In the grand scheme of things I am pretty young for a mother. Mid-twenties is not unheard of, and certainly not stigmatized the way a smaller number might be, but still I am ahead of the game when compared to the rest of my friends. This leaves me a bit lonely I am afraid. I continue to maintain friendships with a handful of people who I have shared my high school and college years, a number of those very close friendships. Amongst friends there always has to be a first, lucky me that this is my role.
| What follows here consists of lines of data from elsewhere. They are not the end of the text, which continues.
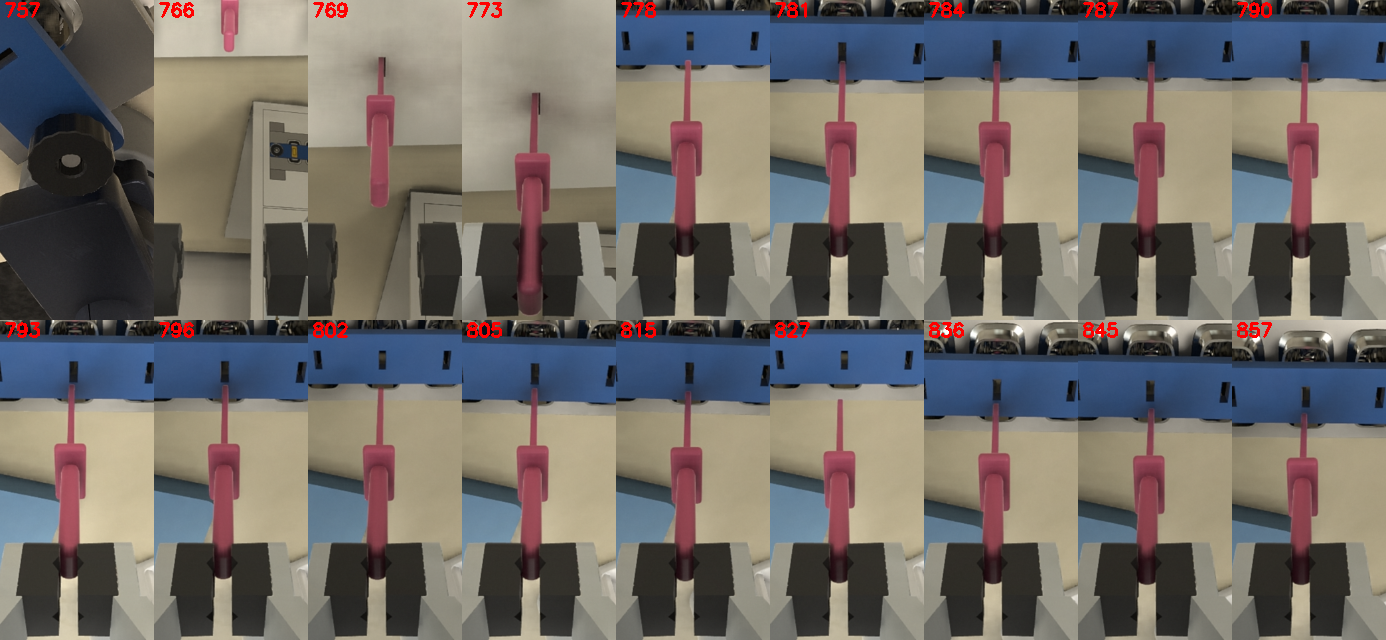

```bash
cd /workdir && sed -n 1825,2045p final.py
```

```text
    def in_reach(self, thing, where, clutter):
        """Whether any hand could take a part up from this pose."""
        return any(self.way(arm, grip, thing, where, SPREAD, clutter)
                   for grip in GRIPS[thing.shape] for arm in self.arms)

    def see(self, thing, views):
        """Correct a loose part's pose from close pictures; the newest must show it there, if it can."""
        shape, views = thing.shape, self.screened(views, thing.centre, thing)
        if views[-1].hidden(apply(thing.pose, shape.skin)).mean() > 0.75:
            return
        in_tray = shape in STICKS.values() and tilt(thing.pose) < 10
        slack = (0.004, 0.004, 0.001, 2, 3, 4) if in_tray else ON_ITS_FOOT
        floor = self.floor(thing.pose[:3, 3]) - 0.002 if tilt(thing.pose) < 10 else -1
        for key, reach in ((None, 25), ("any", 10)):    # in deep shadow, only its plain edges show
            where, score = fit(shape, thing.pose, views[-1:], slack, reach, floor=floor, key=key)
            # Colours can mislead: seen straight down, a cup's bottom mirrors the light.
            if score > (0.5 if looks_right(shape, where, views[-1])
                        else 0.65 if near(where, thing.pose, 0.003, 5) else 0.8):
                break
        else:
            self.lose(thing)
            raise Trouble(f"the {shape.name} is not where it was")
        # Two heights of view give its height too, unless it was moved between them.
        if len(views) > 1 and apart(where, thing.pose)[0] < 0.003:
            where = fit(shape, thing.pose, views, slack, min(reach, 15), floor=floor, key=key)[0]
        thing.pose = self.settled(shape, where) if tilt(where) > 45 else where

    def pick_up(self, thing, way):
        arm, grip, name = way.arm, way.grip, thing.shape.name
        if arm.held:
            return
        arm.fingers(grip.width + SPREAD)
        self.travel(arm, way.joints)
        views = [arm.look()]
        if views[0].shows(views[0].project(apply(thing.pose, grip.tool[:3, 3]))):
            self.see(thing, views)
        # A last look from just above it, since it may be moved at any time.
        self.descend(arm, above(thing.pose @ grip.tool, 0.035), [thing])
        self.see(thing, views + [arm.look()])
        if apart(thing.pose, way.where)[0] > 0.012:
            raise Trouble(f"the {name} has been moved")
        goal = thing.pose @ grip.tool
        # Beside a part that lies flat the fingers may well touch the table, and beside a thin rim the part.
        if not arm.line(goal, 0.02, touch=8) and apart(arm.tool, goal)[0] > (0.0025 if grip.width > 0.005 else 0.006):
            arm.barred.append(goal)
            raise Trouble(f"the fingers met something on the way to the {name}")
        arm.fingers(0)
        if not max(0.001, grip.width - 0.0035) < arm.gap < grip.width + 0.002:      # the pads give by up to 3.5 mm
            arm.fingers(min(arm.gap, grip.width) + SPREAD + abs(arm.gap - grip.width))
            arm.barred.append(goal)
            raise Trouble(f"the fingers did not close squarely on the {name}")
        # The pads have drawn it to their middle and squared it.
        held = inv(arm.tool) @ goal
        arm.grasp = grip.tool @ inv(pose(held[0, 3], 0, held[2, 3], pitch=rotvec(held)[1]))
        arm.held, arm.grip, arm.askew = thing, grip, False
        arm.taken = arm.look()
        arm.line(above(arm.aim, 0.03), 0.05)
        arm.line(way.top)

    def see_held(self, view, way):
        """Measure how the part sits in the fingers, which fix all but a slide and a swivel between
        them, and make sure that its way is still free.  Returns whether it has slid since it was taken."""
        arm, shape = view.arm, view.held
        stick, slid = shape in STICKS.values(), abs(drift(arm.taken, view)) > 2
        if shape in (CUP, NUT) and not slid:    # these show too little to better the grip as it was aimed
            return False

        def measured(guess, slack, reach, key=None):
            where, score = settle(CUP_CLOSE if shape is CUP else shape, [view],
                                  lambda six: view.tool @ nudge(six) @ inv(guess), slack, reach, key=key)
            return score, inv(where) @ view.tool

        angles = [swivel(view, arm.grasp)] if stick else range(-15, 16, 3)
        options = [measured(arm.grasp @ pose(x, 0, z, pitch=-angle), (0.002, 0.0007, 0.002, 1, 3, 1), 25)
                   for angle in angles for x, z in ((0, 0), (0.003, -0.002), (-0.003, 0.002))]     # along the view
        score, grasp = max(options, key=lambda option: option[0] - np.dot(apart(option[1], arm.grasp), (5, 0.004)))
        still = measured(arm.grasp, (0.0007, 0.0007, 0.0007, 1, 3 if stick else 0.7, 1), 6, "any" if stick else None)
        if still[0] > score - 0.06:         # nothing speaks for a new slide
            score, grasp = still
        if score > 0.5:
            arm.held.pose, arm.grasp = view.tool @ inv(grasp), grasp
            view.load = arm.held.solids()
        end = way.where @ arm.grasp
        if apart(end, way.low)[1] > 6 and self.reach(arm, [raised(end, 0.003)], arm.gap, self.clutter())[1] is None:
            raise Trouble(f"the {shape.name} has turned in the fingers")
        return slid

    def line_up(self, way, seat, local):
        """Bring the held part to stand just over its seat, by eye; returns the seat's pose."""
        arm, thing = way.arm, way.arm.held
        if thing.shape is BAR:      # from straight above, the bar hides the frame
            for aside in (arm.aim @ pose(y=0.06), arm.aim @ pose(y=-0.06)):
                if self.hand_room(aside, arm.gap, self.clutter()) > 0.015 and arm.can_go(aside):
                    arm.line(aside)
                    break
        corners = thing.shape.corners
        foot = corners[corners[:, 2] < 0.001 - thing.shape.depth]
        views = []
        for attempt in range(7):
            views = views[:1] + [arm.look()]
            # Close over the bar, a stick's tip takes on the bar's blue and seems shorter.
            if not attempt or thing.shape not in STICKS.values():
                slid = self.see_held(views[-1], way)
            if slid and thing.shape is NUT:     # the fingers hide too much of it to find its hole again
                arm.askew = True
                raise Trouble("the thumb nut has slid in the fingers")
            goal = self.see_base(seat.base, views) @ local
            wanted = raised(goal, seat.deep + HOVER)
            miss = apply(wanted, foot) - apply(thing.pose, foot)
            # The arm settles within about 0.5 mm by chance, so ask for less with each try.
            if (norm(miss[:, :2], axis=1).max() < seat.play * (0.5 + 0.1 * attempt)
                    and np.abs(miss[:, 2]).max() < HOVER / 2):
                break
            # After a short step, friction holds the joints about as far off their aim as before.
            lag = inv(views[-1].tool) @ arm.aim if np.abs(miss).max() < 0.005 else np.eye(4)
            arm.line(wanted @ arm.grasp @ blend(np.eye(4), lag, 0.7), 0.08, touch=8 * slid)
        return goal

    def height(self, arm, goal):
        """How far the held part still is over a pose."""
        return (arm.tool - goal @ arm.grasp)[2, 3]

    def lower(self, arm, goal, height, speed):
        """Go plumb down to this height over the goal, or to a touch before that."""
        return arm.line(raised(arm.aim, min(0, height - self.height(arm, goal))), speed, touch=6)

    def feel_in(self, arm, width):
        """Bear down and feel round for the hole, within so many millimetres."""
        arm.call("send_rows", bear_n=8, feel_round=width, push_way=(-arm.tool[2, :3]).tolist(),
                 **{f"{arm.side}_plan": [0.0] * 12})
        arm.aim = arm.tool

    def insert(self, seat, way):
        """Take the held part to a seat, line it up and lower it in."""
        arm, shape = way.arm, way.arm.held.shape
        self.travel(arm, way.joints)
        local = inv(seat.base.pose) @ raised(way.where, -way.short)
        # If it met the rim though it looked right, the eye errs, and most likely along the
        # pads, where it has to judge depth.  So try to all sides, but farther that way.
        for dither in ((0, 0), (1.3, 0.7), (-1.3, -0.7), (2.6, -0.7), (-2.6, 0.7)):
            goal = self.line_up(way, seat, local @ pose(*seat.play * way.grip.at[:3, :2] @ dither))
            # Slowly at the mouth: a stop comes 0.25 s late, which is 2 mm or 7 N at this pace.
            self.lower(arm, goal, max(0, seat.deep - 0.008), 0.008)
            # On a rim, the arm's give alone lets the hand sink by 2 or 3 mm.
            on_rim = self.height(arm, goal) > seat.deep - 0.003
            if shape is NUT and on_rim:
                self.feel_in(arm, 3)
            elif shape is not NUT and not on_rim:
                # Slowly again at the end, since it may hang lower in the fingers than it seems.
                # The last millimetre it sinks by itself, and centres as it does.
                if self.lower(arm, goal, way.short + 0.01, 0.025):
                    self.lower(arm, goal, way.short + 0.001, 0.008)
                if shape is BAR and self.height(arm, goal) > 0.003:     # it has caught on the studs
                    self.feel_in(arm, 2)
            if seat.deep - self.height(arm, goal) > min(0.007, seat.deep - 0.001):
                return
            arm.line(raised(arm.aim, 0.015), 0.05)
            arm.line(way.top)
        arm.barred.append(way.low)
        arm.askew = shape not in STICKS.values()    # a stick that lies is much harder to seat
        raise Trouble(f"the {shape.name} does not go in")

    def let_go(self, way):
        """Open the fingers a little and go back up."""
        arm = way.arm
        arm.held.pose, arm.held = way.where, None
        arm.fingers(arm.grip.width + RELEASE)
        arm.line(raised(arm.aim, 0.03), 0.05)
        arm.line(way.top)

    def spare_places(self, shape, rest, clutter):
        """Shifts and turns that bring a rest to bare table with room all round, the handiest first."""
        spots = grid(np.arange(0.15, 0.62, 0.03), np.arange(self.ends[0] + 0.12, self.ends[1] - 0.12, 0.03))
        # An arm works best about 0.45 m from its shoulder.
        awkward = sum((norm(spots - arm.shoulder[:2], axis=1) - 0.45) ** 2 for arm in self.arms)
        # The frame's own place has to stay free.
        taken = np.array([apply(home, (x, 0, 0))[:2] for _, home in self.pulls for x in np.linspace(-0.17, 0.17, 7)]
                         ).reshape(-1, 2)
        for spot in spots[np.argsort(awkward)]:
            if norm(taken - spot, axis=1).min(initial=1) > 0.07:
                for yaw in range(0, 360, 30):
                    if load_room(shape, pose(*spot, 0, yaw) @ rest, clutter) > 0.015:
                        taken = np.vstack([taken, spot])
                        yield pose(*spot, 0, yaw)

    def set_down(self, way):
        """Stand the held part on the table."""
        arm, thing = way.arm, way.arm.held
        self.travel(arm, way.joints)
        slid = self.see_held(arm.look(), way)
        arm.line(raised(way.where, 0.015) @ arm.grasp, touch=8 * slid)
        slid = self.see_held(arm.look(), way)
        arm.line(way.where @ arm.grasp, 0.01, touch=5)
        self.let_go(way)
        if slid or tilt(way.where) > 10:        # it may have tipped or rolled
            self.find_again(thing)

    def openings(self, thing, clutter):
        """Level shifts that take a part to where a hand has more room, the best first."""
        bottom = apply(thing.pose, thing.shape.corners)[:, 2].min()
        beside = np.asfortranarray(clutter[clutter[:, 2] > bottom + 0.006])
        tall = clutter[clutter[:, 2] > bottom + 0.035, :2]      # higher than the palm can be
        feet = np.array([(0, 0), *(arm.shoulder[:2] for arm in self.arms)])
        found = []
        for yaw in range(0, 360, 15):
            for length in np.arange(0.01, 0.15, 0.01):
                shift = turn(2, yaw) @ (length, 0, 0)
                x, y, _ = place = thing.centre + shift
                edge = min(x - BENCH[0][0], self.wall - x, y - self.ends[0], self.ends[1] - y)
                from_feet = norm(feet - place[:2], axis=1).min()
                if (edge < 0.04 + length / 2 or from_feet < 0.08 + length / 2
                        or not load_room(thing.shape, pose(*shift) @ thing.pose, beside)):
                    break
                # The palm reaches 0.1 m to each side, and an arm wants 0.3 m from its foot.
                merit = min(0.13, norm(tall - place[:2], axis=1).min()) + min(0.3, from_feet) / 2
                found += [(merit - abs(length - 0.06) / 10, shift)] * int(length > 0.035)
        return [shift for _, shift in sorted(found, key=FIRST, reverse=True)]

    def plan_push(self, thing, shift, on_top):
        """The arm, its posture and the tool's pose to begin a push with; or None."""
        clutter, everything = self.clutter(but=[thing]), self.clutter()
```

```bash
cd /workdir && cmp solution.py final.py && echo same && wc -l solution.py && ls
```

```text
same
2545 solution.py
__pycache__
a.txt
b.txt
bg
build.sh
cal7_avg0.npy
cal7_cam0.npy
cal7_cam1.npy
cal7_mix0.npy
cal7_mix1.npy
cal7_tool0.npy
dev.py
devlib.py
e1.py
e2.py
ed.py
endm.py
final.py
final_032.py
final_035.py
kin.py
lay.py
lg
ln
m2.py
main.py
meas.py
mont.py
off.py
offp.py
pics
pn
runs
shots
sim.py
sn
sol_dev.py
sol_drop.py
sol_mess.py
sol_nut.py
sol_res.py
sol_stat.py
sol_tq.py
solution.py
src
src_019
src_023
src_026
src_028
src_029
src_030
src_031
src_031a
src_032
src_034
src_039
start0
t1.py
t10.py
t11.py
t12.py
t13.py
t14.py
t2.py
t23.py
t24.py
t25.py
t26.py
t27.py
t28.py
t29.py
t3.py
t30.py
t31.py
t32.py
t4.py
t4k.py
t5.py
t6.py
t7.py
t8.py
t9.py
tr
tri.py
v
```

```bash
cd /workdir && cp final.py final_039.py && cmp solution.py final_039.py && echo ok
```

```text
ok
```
BL and I got married before the rest of them, but then this didn't necessarily set us too far ahead of the pack since we did have friends in long-term relationships and on the cusp of moving forward as we had. Married people are at least semi-relateable to the singles, slip into child bearing and things change a bit. My friends continued to be the loving and supportive people they always have been, but unfortunately it seems that being a parent is just one of those things you will never truly understand until you experience it for yourself. I can attempt to drag them into understanding my world, but really it just can't sink in.
I have come to accept this, actually I came to accept this a while ago and decided to take action. Make new friends, keep the old. I set out to make mama friends, and I did, but apparently life contains more surprises than just new parenthood. BL and I have lived in the same city we went to college in for (off and on) the last seven years. We never intended to settle here for good, but we also had a timeline for our escape as well. Things changed a bit when BL's dad was diagnosed with cancer midway through 2007. To make an incredibly long and complicated story unfairly short, we have been trying to get back home and out of this damn city ever since then. So mama friends fell by the wayside. Instead came the focus for job searching and frequent trips home. We are getting closer, and come hell or high water we will leave soon, but until we make the move and get settled again I just don't have the heart or time to make new friends that I would soon be leaving anyways.
So for now I am left wanting... and secretly hoping one of my friends gets knocked up. One can hope right?